Court Opinion

ID: 6140992
Source: CourtListenerOpinion
Date Created: 2022-02-05 14:38:45.095429+00
Date Added: 2024-06-11T08:54:38.496490
License: Public Domain

Van Brunt, P. J.
[After stating the facts as above.]— The only question to be considered here is, has the plaintiff *338shown, by a preponderance of evidence, that he was not gnilty of any negligence which in the slightest degree contributed to the happening of the accident? for we must assume for the purpose of the decision of this appeal that the failure of the defendant to comply with the statute in reference to the protection of hoistways, is proof of his negligence. It is not sufficient that the plaintiff should prove facts from which either the conclusion of negligence, or the absence of negligence, may with equal fairness be drawn ; but the burden is upon the plaintiff to prove that there was no contributory negligence upon his part. This proposition is sustained by the case of Hart v. Hudson River Bridge Co. (84 N. Y. 56), and is but a re-statement of the decisions of the Court of Appeals in previous cases upon this identical point.
In the case of Hale v. Smith (78 N. Y. 483), it is held that in cases where contributory negligence may be claimed, it is incumbent upon the plaintiff to satisfy the jury by a preponderance of proof, and it is said that the absence of contributory negligence is part of the plaintiff’s case, and the burden of satisfying the jury upon that point rests upon him. Where there is no proof either way upon that subject, the jury cannot find that the plaintiff has established that he has not been guilty of contributory negligence ; and the same is true where the evidence renders it uncertain in regard to that subject.
Now what evidence is there in the plaintiff’s case going to show that he was not guilty of contributory negligence ? What care or caution did he exercise in approaching this hoistway? He knew that the hoistway was there; he had been accustomed to see it; and although the proof is not positive upon that point, the fair inference to be drawn therefrom is that he knew that the hoistway was used for the hoisting of goods ; and yet, because he had seen the hoistway closed, between twelve and one o’clock, at four o’clock he rushes to it without looking to see whether it is open or closed, and looking up instead of looking down to see where he was going, he walks right into the hoistway and falls down.

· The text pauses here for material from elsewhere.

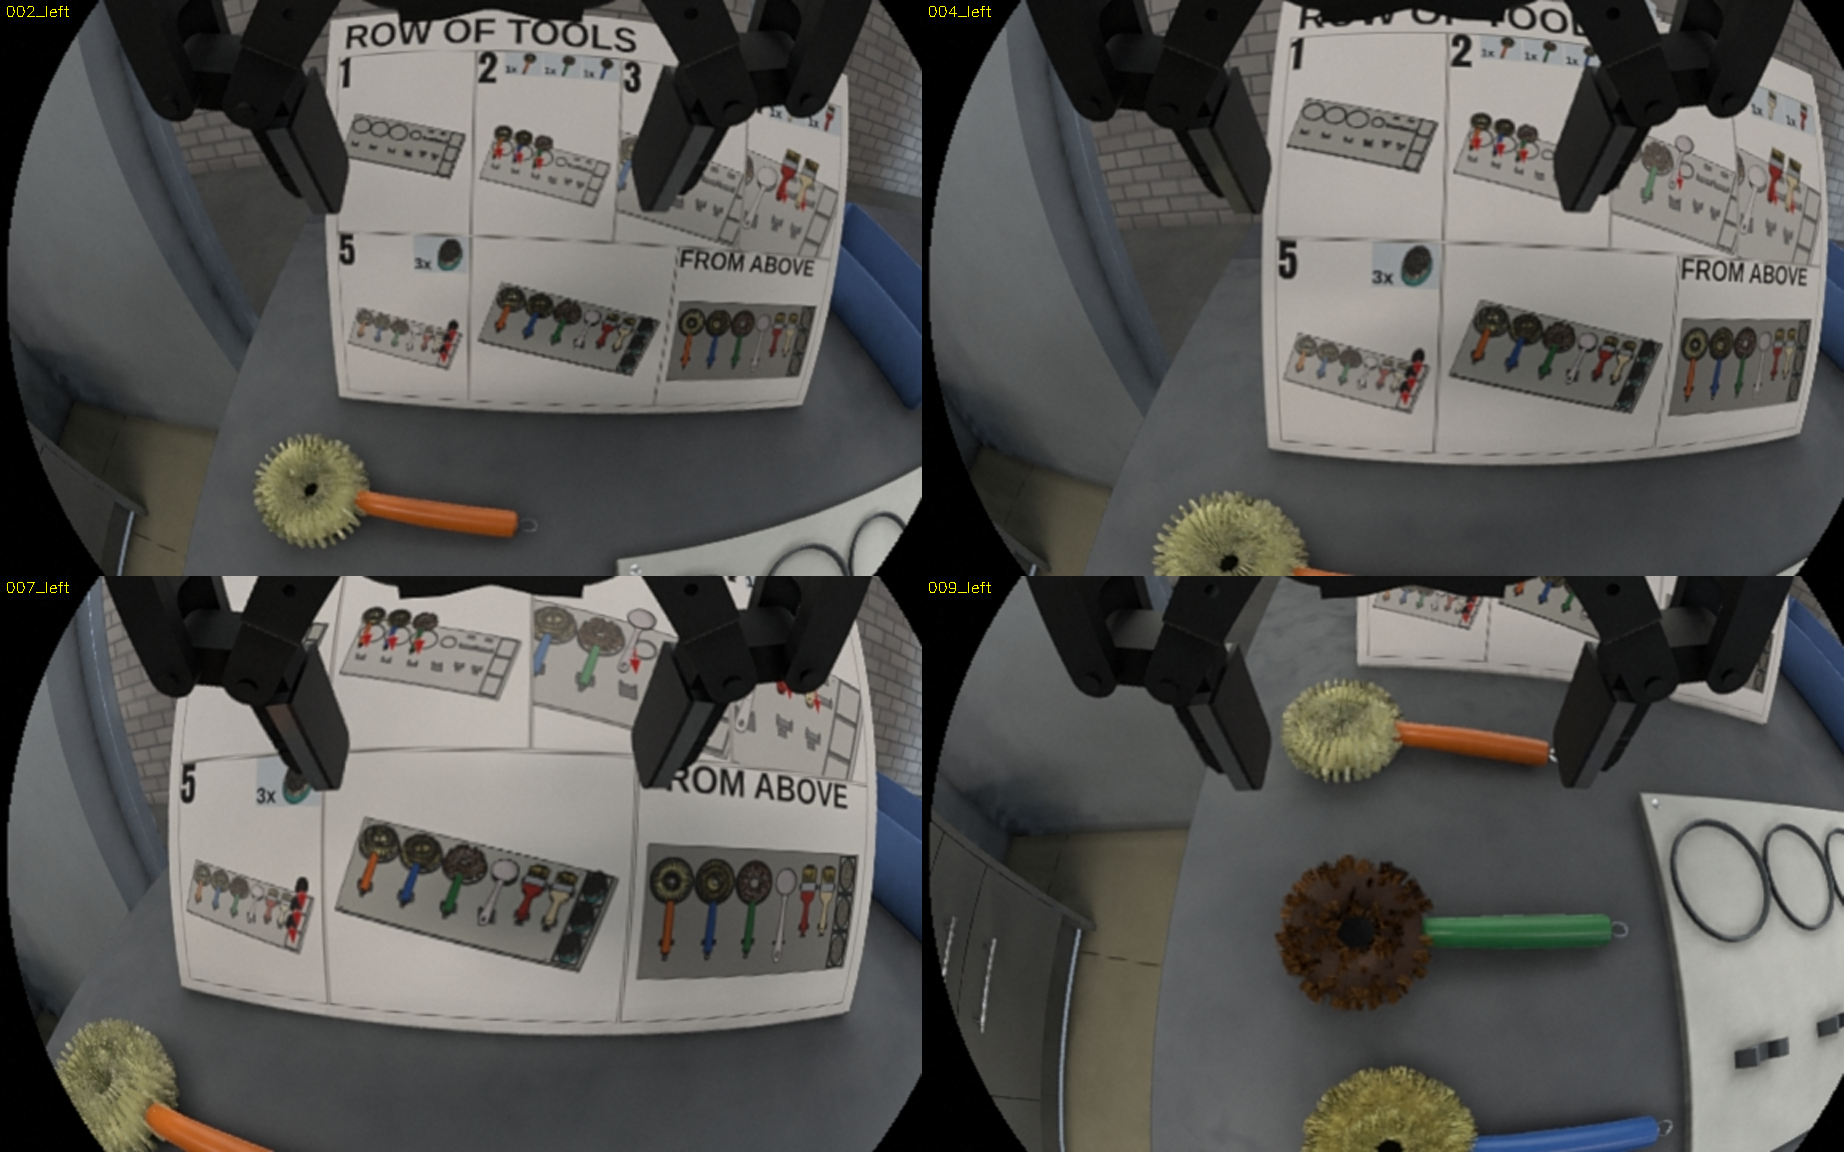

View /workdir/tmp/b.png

It is difficult to see where ordinary prudence or caution was exercised under such circumstances. We are not at all *339left in doubt as to what the inference to be drawn from such circumstances is. In the case in 52 N. Y. (Totten v. Phipps), the party injured was the occupant of the upper lofts of the building, the first floor of which was occupied by the defendants, in the hall-way of which was a trap-door which went across almost the entire hall-way. This door the defendants had been accustomed to keep shut during the night. The party injured having had occasion to go after nine o’clock to his lofts, entered the liall-way in the dark, and the hoistway being opened he walked into it and fell. The court held in that case that, as matter of law, he was nqt guilty of negligence because, although he knew the hoistway was there, yet, knowing that it was the custom to close the hoistway at night, he had a right to assume that the hallway was in a fit condition for passage at the time at which he entered ; and that if the deceased had walked into the opening in daylight, he would have been chargeable with negligence within the rule, because the ordinary use of his senses would have prevented it, and he would have been at fault. Applying this principle to the case now before the court, it is clear that if the plaintiff had used his senses and looked to see whether this hoistway was open, he could have avoided the accident, because the evidence shows that the accident occurred because of the assumption upon the part of the plaintiff that the hoistway was closed; and the counsel for the plaintiff seems to have laid great stress upon the establishment of the proposition that he had seen the hoistway closed between twelve and one o’clock of the day upon which he was injured.
I have been unable to find any evidence of ordinary care or caution upon the part of the plaintiff in approaching this hoistway ; and as the jury had no right without evidence to infer that he had used ordinary care and prudence, their verdict for the want of such proof must necessarily be set aside.
We are of the opinion, therefore, that the case contains no preponderance of evidence going to show, but that if the plaintiff had exercised ordinary care and caution, and had not assumed that the hoistway was closed, instead of looking to *340see whether it was open or not, no accident would have occurred. The judgment must therefore be reversed, and a new trial ordered, with costs to abide event.
J. F. Daly, J., concurred.
Judgment reversed and new trial ordered, with costs to abide event.